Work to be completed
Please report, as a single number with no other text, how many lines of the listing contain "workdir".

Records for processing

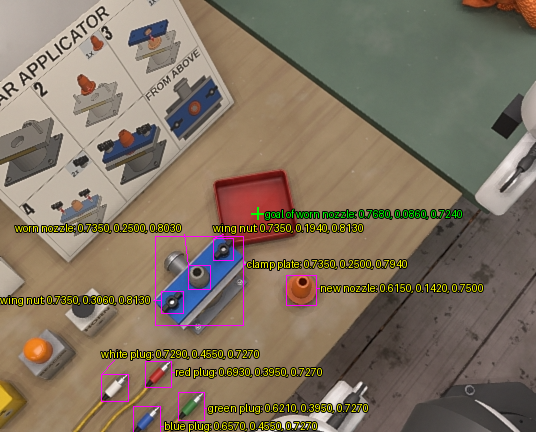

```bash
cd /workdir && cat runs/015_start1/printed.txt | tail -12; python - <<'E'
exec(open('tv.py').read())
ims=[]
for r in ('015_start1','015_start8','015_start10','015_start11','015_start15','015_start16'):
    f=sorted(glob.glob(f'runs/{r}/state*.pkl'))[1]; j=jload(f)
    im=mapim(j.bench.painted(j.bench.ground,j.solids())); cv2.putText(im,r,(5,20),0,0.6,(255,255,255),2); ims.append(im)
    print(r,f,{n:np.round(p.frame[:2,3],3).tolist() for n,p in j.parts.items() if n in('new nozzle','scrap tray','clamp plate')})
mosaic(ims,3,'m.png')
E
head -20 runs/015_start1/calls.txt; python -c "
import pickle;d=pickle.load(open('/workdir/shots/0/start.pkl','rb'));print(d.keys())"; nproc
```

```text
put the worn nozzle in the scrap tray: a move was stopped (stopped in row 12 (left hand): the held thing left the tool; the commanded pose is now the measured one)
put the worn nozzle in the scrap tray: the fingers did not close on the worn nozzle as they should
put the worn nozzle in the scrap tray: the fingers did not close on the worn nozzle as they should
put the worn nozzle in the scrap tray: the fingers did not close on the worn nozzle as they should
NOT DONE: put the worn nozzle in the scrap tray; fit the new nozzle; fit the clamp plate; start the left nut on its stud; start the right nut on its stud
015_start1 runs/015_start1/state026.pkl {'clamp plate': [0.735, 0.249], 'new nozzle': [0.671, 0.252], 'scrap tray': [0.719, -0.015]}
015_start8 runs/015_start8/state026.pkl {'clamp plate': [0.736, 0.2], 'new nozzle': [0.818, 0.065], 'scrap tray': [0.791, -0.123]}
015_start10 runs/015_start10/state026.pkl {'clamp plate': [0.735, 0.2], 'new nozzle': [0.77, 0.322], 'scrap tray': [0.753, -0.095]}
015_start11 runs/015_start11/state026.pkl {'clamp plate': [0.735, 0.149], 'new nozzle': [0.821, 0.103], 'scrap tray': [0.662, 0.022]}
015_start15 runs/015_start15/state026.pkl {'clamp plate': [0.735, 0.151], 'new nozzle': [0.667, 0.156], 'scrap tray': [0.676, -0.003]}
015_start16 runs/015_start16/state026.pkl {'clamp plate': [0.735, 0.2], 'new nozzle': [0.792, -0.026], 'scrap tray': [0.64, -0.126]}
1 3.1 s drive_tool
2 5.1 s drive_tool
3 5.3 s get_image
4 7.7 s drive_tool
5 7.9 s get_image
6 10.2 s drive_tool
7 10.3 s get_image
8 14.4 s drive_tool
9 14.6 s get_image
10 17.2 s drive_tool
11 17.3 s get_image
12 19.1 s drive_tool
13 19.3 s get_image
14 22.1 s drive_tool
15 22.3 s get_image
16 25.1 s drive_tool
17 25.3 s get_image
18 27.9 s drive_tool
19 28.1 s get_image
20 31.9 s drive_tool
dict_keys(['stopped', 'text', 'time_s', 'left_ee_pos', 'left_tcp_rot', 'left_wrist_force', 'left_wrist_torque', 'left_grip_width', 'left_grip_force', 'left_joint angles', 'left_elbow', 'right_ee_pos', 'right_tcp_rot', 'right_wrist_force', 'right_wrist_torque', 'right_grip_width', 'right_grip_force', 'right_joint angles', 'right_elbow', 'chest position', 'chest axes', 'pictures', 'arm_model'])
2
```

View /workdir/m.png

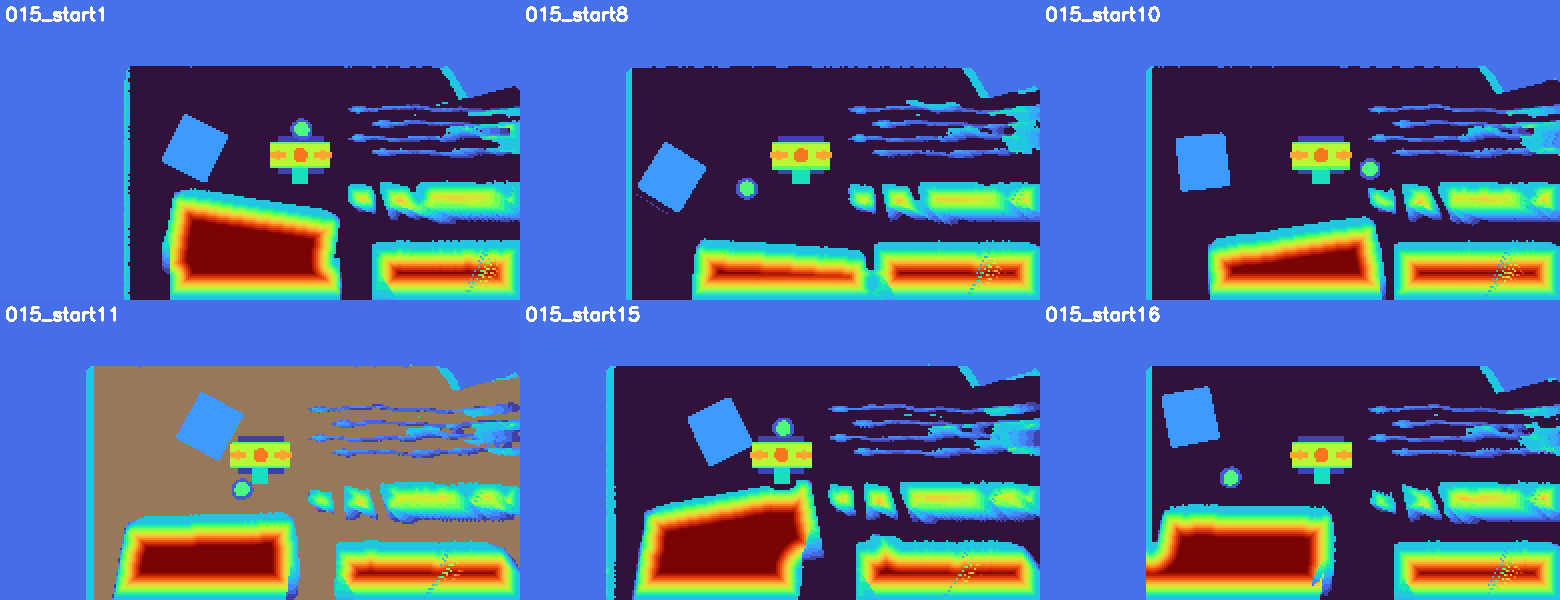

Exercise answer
3